Previously known for fresh, pleasant, left-tilting politics, Wisconsin has become an epicenter of partisanship– an final swing state that may tip the nationwide.
Trump won a tight election to sulk out careless Democrats. In 2020, Biden resurrected Wisconsin by a razor-thin ratio.
A turning point had come in 2010 when Scott Walker, a fresh Republican who some presumed would regard Wisconsin’s mild-mannered social fashion, was elected government and unleashed sweeping changes.
He stripped power from Wisconsin’s once-formidable labor unions, and his Republicans drastically redrew election maps, virtually guaranteeing party control of the state legislature.

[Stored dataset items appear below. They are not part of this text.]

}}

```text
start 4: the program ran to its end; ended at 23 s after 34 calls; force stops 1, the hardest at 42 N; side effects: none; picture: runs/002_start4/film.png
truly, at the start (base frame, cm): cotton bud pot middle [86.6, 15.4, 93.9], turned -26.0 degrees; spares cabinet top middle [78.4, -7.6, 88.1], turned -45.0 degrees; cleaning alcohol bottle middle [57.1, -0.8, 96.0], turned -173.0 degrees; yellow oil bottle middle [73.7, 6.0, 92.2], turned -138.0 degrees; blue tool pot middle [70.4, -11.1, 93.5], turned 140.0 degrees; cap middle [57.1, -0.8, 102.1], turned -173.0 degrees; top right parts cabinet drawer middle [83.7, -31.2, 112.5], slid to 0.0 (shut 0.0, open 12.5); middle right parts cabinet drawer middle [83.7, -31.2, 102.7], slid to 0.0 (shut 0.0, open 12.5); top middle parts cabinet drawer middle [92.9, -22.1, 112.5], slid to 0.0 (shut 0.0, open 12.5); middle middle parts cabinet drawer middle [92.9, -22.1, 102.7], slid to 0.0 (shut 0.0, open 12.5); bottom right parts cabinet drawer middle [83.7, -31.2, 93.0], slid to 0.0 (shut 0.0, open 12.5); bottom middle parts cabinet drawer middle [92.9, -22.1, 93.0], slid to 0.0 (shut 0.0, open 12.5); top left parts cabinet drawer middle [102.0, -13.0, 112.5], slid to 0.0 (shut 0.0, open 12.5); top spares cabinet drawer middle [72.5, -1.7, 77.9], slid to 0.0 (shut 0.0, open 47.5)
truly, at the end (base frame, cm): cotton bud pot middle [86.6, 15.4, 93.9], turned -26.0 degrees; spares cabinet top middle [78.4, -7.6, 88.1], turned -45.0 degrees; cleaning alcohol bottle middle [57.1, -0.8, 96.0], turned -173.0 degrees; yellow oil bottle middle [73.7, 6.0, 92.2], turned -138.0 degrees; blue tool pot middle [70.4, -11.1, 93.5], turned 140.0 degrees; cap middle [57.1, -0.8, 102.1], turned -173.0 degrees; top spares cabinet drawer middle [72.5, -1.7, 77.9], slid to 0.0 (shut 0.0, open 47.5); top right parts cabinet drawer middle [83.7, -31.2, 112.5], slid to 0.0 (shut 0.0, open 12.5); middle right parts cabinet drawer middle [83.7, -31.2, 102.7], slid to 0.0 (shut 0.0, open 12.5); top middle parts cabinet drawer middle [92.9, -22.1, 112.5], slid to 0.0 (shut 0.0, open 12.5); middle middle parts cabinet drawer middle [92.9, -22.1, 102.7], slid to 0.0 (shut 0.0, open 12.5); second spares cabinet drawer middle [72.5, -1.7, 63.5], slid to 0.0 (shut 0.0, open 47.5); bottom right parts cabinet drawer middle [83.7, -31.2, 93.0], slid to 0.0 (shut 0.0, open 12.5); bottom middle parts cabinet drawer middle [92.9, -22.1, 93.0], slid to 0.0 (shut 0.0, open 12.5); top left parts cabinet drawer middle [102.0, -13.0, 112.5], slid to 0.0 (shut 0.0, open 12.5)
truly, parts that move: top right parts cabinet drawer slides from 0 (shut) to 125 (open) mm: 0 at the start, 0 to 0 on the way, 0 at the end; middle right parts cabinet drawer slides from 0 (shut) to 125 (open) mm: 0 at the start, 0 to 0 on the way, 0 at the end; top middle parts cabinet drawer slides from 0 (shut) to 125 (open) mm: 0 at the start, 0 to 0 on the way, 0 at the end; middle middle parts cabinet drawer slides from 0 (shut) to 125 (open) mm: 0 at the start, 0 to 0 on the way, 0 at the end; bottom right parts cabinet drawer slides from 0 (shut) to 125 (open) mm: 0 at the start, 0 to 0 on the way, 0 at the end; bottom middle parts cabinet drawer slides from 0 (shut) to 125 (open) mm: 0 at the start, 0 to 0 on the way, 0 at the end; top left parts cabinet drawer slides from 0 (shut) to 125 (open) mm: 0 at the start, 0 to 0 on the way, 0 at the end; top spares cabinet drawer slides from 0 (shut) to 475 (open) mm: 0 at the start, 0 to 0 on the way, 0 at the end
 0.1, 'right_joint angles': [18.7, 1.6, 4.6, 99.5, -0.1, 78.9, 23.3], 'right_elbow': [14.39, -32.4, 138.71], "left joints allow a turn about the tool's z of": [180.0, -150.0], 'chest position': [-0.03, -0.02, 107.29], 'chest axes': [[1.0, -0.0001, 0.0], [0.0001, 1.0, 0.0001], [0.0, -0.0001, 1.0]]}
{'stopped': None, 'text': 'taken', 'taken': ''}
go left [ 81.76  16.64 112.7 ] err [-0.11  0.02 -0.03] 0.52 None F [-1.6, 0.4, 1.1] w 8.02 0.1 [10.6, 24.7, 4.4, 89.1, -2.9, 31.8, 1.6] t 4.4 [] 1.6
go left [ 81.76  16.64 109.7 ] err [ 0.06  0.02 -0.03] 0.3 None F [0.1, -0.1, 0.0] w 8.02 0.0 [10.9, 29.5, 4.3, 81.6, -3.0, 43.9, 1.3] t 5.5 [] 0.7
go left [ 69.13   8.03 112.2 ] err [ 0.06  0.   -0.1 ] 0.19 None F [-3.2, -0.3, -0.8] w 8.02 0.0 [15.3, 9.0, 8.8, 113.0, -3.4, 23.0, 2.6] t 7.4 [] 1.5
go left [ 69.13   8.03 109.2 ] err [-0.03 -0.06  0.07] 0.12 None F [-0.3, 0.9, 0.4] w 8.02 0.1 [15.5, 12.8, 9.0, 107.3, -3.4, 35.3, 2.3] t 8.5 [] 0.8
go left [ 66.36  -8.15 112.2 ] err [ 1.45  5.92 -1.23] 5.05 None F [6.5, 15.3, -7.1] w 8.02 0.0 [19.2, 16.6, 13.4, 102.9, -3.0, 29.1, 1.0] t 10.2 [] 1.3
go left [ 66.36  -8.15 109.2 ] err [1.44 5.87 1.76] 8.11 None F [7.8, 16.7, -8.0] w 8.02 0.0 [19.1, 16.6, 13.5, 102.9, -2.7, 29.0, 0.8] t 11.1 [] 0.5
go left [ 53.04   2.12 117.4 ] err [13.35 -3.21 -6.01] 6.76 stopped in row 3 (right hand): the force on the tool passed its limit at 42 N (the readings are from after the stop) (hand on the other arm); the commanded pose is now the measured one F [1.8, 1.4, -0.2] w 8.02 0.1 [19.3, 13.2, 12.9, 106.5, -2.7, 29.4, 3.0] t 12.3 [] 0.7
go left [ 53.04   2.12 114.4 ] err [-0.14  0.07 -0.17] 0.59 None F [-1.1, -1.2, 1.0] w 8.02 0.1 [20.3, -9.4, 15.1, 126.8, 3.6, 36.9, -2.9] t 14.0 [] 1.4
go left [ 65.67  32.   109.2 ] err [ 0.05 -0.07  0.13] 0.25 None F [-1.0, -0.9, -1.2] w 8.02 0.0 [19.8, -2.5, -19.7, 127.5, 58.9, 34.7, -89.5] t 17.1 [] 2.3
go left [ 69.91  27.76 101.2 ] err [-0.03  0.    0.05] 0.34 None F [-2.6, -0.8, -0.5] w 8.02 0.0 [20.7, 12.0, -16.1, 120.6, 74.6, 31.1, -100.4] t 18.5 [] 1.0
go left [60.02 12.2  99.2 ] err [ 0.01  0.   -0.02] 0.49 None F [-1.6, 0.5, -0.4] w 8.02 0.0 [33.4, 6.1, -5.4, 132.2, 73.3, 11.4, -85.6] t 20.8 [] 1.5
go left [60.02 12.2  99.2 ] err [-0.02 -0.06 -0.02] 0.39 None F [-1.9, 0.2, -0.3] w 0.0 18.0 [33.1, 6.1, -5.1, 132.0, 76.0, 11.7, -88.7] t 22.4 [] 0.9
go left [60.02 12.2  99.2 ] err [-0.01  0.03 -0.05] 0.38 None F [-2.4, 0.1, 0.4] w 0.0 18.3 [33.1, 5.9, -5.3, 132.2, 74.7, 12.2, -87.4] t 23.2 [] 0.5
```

Democrats hope that in the November 5 election, which will be contested by the new liberal majority of the state Supreme Court, Republicans will receive their victory.
Kristin Alfheim, a Democrat who is seeking a state Senate seat, said competitive maps benefit democracy.
” It brings the opportunity for accountability from both sides, knowing they’re going to need to work together”, she said.
– ‘ Democracy’ cuts both ways-
Biden and Harris have stomped on Trump’s threat to democracy, who resisted accepting his defeat in 2020 and launching the supporters who attacked the Capitol on January 6, 2021.
Arnold Shober, a government professor at Lawrence University in Appleton, said the democracy theme carried” special resonance” in Wisconsin after its experience with Walker, who was voted out in 2018.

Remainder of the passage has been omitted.